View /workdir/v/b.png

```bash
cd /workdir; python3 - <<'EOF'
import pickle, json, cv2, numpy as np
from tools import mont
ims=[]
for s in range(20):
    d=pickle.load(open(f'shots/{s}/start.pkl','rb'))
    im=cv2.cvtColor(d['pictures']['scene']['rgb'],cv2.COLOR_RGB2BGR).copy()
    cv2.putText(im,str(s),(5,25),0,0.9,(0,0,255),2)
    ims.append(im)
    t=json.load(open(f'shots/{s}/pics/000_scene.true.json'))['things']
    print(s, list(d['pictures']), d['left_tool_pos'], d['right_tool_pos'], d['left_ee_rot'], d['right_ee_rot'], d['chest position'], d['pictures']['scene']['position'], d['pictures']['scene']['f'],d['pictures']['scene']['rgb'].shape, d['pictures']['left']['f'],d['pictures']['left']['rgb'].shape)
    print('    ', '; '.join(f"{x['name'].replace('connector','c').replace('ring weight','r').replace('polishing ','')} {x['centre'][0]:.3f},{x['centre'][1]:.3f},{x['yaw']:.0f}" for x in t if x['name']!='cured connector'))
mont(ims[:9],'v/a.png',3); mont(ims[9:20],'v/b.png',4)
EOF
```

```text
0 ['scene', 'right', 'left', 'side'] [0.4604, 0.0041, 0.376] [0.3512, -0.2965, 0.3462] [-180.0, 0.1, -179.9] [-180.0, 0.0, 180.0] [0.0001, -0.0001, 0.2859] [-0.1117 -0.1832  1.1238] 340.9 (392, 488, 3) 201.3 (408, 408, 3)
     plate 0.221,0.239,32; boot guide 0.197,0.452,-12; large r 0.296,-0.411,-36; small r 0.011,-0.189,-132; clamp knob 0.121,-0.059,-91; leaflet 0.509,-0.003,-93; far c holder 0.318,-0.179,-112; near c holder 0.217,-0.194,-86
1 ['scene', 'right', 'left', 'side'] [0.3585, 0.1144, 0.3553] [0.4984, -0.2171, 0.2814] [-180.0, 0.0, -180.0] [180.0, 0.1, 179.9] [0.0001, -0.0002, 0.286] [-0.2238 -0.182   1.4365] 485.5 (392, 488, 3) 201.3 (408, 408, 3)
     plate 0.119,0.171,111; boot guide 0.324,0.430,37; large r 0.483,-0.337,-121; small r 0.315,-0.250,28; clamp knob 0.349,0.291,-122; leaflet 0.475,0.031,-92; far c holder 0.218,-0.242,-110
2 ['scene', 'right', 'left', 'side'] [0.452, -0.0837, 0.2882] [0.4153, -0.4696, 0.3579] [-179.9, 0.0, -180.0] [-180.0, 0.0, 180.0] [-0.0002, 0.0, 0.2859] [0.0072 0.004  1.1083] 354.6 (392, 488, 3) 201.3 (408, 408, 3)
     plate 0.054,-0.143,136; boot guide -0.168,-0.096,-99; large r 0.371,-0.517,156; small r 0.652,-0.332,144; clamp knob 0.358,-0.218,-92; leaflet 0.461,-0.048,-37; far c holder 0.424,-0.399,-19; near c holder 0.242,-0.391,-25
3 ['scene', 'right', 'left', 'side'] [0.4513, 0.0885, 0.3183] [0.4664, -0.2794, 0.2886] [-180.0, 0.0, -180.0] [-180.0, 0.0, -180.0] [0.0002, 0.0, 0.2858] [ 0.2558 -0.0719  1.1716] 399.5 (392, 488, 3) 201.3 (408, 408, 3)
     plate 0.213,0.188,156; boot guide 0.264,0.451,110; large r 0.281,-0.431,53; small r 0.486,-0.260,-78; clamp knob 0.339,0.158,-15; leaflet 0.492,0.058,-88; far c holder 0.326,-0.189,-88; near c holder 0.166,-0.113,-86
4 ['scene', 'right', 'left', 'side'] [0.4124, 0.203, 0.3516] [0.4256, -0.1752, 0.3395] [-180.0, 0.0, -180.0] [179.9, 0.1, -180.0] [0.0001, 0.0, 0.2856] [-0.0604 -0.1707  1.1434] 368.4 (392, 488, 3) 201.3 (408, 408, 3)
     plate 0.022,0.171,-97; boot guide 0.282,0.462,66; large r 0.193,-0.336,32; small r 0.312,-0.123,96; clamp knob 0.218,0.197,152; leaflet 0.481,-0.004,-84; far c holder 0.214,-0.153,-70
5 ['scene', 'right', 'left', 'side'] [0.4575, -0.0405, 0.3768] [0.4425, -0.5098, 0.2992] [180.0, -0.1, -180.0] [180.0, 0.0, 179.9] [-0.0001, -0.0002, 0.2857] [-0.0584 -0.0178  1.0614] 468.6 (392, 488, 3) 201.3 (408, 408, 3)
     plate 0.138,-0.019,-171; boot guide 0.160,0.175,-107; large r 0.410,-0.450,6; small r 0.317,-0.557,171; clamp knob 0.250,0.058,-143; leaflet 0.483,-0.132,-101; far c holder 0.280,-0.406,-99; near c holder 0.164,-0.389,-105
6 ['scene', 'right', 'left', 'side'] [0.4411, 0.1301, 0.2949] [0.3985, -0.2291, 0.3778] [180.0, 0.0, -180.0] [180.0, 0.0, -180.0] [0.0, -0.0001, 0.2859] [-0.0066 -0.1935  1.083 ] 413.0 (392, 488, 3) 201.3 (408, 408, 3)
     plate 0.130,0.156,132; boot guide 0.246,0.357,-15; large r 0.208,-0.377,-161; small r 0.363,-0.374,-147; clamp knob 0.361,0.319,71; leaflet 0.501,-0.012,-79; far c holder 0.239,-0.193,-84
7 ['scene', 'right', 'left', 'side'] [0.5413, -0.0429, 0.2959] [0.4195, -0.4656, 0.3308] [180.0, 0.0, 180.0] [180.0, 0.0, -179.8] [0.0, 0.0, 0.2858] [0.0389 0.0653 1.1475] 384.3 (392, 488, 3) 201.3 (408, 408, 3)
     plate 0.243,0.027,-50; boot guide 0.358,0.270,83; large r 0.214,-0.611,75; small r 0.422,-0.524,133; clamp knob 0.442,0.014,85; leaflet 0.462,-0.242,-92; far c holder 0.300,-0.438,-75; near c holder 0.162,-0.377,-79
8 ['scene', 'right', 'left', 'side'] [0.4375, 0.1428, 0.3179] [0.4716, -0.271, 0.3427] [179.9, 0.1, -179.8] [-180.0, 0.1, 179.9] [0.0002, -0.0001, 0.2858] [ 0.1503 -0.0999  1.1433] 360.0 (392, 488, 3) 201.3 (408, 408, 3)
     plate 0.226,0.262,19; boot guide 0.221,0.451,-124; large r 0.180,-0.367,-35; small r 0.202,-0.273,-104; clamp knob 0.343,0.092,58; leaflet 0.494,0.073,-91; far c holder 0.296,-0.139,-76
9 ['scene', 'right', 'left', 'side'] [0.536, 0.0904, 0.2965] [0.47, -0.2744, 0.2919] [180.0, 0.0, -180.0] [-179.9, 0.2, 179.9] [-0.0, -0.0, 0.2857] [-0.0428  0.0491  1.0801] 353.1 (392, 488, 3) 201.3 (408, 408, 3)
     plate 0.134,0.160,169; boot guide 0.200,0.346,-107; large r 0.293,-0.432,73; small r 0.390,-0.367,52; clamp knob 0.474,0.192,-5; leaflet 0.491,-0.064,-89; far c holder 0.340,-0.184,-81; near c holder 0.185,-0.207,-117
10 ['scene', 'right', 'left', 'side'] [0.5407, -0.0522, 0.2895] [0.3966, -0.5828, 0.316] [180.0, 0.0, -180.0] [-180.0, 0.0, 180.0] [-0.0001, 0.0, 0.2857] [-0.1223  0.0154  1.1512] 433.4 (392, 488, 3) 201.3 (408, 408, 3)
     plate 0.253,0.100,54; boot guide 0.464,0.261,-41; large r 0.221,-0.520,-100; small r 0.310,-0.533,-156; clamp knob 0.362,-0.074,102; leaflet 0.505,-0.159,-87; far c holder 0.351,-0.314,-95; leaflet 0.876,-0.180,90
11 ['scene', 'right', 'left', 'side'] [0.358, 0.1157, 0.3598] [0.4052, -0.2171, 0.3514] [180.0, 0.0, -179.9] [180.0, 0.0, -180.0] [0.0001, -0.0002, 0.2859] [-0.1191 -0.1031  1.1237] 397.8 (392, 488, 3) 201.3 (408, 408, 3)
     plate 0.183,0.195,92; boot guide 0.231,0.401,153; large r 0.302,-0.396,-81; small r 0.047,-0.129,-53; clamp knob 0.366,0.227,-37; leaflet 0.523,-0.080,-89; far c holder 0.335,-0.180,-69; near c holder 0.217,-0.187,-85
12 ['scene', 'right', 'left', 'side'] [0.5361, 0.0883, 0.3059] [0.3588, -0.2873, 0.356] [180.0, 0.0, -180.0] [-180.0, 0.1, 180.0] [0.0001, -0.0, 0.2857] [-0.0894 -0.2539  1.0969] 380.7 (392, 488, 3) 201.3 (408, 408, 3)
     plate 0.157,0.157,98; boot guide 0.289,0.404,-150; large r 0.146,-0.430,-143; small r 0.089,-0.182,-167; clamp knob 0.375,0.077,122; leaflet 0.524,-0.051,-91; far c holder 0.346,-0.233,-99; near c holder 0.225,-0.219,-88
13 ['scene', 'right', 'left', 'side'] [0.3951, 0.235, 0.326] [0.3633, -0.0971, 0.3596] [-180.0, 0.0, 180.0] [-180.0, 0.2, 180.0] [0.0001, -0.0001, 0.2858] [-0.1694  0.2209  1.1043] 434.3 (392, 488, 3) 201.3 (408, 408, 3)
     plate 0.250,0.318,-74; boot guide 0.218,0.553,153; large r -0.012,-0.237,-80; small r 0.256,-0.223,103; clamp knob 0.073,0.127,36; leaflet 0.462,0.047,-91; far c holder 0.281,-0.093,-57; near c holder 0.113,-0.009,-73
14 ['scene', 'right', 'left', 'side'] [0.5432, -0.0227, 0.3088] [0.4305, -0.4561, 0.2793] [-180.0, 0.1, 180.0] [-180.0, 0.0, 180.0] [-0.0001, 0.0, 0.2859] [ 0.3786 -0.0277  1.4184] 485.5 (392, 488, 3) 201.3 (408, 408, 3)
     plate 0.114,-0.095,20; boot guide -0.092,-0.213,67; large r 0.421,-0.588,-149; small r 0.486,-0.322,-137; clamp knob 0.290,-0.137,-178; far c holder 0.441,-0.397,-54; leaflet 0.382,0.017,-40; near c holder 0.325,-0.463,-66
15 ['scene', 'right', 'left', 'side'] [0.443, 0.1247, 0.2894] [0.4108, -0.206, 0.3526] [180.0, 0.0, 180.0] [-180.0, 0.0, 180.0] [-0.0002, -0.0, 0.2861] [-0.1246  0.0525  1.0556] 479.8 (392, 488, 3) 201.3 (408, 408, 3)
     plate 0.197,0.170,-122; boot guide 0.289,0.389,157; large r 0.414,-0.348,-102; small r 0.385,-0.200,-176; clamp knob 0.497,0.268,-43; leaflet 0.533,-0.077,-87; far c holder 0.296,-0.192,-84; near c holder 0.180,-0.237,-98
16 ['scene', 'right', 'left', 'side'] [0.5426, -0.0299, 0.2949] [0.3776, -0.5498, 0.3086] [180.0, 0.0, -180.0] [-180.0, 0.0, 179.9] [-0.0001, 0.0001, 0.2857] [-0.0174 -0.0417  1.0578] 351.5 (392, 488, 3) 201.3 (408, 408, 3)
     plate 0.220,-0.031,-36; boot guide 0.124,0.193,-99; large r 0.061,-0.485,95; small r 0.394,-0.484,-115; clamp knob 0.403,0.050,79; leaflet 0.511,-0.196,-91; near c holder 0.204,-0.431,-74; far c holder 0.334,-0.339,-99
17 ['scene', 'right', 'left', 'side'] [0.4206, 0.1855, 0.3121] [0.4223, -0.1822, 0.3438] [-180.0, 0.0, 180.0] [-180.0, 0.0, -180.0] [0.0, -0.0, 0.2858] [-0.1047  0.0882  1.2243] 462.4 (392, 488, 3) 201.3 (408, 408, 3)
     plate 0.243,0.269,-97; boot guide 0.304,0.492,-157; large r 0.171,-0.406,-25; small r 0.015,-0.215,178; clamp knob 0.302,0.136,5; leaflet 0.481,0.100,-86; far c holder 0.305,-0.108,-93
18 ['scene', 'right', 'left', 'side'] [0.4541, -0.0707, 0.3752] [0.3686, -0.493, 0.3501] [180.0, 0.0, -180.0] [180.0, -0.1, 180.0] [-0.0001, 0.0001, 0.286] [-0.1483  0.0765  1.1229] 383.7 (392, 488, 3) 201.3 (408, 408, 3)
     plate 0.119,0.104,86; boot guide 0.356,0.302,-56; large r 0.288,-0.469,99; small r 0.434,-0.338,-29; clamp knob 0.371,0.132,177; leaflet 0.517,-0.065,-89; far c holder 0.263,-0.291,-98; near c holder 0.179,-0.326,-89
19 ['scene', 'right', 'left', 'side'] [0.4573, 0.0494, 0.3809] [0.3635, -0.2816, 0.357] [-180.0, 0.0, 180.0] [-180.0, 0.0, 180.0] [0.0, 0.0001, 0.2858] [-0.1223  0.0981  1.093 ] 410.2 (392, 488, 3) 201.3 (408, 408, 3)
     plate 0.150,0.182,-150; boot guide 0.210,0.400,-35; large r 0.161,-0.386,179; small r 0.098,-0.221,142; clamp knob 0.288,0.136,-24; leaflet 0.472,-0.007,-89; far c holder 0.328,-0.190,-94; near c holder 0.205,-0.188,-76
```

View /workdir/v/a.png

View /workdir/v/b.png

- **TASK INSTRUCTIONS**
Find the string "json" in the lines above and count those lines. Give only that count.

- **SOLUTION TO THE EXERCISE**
2